Almost 20,000 flights have been canceled throughout the days before and after Christmas, and the emergency has disrupted holiday plans for millions of people that could not reach their intended destinations to celebrate the festivities.
One airline in particular has been hit very hard by the storm: Dallas-based Southwest Airlines, the progenitor of low-cost carriers around the world, has been forced to cancel over two-thirds of its schedule on Monday, Dec. 26, and according to FlightAware.com it has proactively canceled almost 60% of its flights also for Tuesday, Dec. 27, due to an unprecedented meltdown of its operations that has affected both Southwest’s Customers and Staff alike.
“With consecutive days of extreme winter weather across our network behind us, continuing challenges are impacting our Customers and Employees in a significant way that is unacceptable –Southwest Airlines posted on its website on Monday – […] These operational conditions forced daily changes to our flight schedule at a volume and magnitude that still has the tools our teams use to recover the airline operating at capacity.
“This safety-first work is intentional, ongoing, and necessary to return to normal reliability, one that minimizes last-minute inconveniences. We anticipate additional changes with an already reduced level of flights as we approach the coming New Year holiday travel period. And we’re working to reach to Customers whose travel plans will change with specific information and their available options”.
The airline, therefore, expects to be forced to make many other significant adjustments to its flight schedules during the last days of 2022 and it is reasonable to believe that it will take some time before the situation can return to normality.
A Peculiar Business Model
All airlines in the United States and Canada have been affected, but no carrier was forced to cancel such a large percentage of its flights in order to cope with the extraordinary situation.

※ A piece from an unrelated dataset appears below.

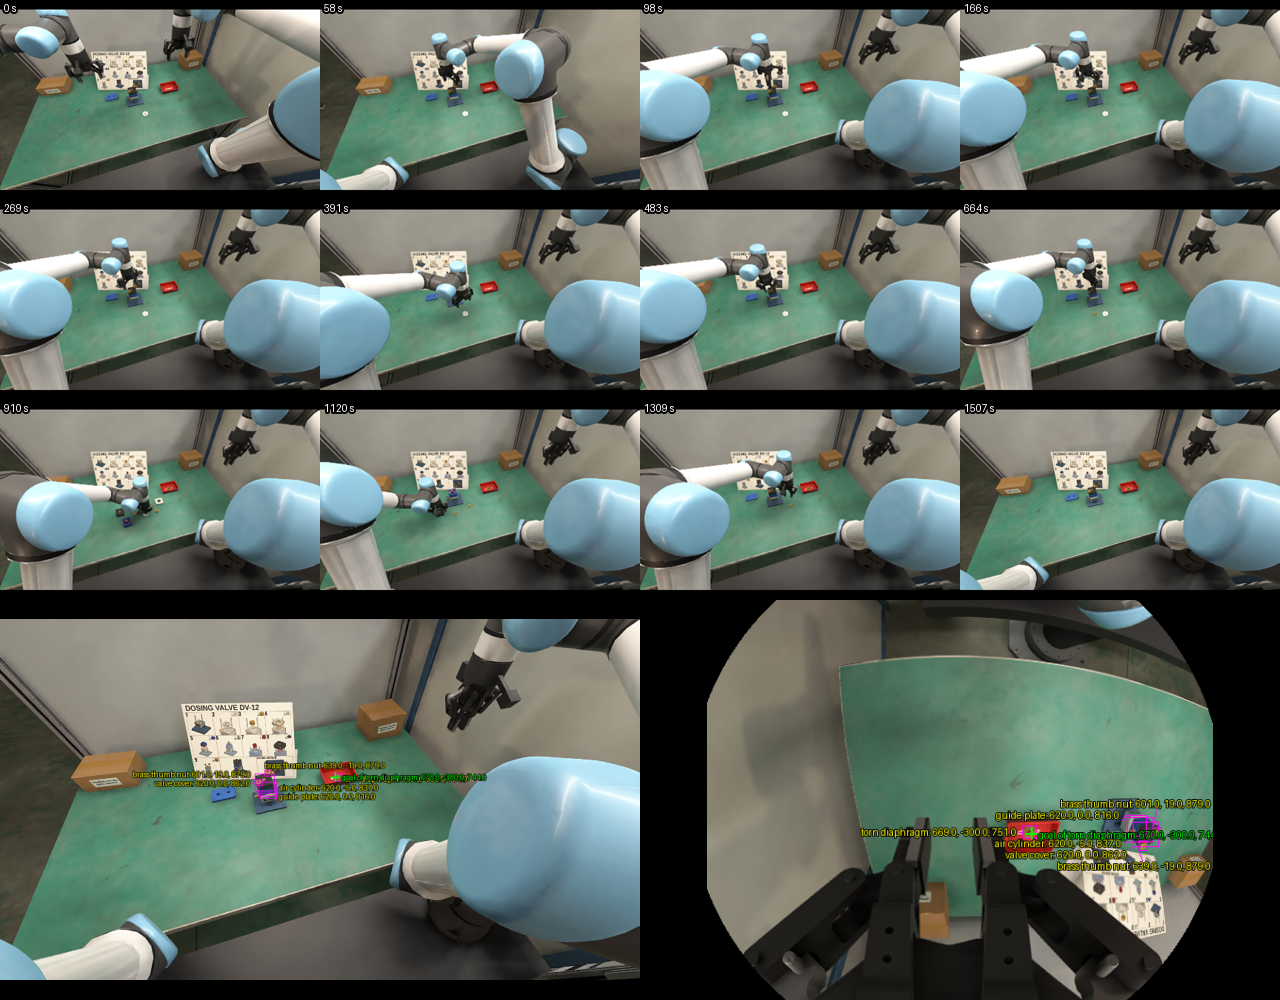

In fact, the weather is only partly to blame for this disastrous breakdown of systems and procedures. CNBC reports a staff message from Southwest CEO Bob Jordan that pinpoints the Crew Scheduling system as a major culprit for the situation: “Part of what we’re suffering is a lack of tools,” Jordan said “We’ve talked an awful lot about modernizing the operation, and the need to do that. And Crew Scheduling is one of the places that we need to invest in. We need to be able to produce solutions faster.”
Southwest Airlines operations follow a model that is quite unique in the airline business: while most of the major carriers in the United States operate a hub-and-spoke system, where most of the flights are operated in and out of large hubs where crews and maintenance are concentrated, Southwest operates flight very differently with aircraft and crew that follow a multi-segment schedule taking aircraft and personnel across the country in very long cycles that may be more complicated to be restored once a major external factor disrupt regular operations.
Also, until not too long ago the software tools used by Southwest Airlines for their day-to-day operations were developed in-house by the carrier to suit their own particular business model, while most of the other carriers in the United States and around the world had outsourced the development of IT solutions to specialized companies serving the entire industry with their standardized solutions.
The Texas-based carrier has even chartered buses in order to carry their passengers to their final destinations, as it has been reported by ABC11 in Raleigh-Durham, North Carolina. Some passengers confirmed they were boarding a bus to Nashville, Tennessee, an approximately nine-hour drive, as an alternative solution arranged by Southwest Airlines after their flights had been canceled.